10 People You Didn’t Know Came to America in the Mayflower

10 People You Didn’t Know Came to America in the Mayflower

Larry Holzwarth - March 14, 2018

10 People You Didn’t Know Came to America in the Mayflower
A mid-twentieth century postcard depicts the Aldens of Plymouth Plantation. Boston Public Library

John Alden

Mayflower was provisioned as were all ships of the time for a long voyage, with a supply of salted meat, ship’s biscuit, and water. It also contained a liberal amount of beer, as water kept in wooden casks quickly became tainted to the point of being undrinkable. These supplies were all stored in wooden barrels which required constant care by the ship’s cooper. It was the cooper who supervised the ship’s hold and rotated the barrels, examining them for evidence of rot. John Alden was Mayflower’s cooper, coming aboard ship in Southampton. He may have been from the port of Harwich, but his story is unknown prior to coming aboard the ship.

It is possible that Alden joined the voyage with the original intent of remaining in the New World, but he was hired as part of the ship’s crew by its Captain, Christopher Jones. He was not a Separatist and was unknown to any of the expedition when he came aboard, but it is possible he was familiar to Jones as an experienced seaman. During the voyage he became friendly with Miles Standish and others of the Separatists, and at some point he decided that he would remain with them rather than return to England in Mayflower the following year.
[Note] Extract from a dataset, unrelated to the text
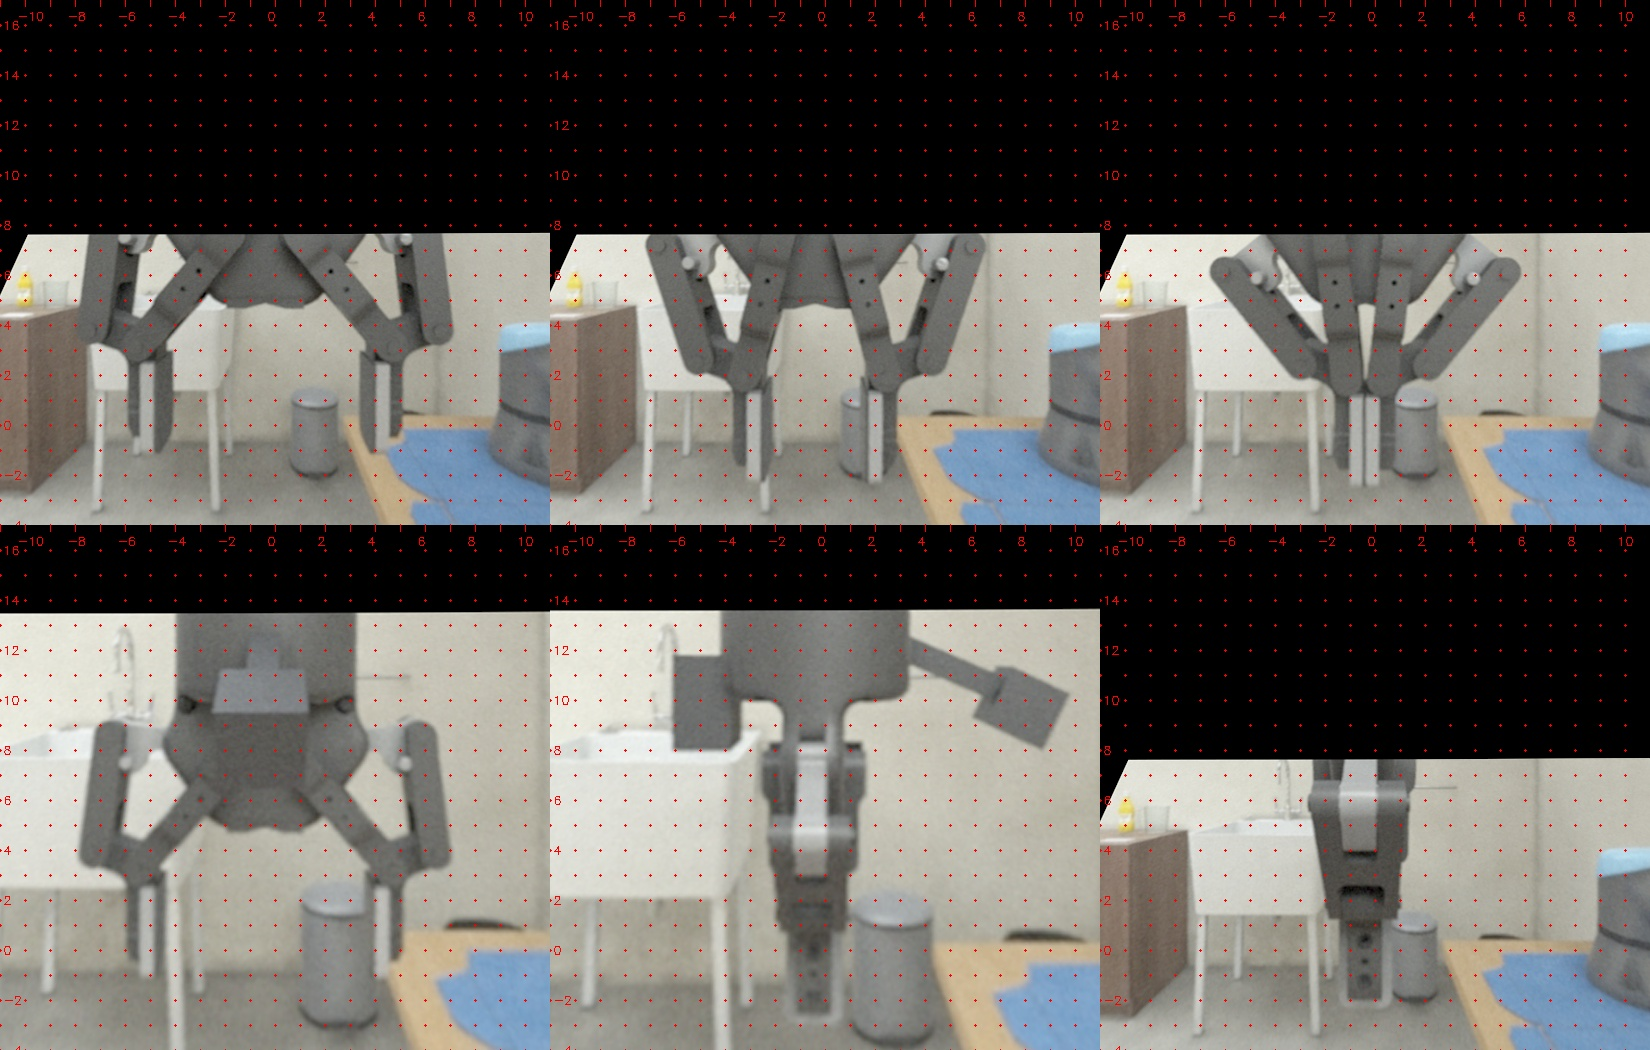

As such, he was a signatory to the Mayflower Compact, signed in November of 1620. He joined in some of the exploratory trips during the winter to various sites ashore, and helped scout the placement of the artillery which the Separatists had the foresight to bring with them. Within a few weeks of arrival it was evident to Captain Jones that his ship would have to winter in Cape Cod Bay as nearly half of his crew became ill with the same contagious illness which had begun to ravage his passengers. The illness which killed so many during that winter aboard ship has never been accurately diagnosed, but by then all of the travelers were showing signs of scurvy as well.

By the time the Pilgrims went ashore in the spring of 1621 only 53 of them were still alive. Temporary huts were quickly erected and Mayflower’s holds emptied of the supplies, tools and weapons brought by the colonists, its weight replaced by stones brought from shore to ballast the ship. Mayflower departed for England on April 5, 1621. By that time the only surviving unmarried woman of marriageable age in the colony was Priscilla Mullins. Whether Longfellow’s poem is true or not, Alden and Mullins were married in the spring of 1622. During the course of their marriage they had ten children.

Alden served in several positions of authority in Plymouth, including assistant governor, treasurer, and as a member of the Duxbury militia formed by Miles Standish. The rival Massachusetts Bay Colony arrested him in 1634, for a fight in which he was not involved. The Bay colonists arrested Alden because he was the highest Plymouth official they could lay their hands on. He was released through the intervention of the governor. John Alden died in Duxbury in September 1687, the last of the Mayflower Pact signatories. One of his sons, John Alden Jr, was later tried for practicing witchcraft at Salem, but managed to survive the hysteria and publish an account of the trial.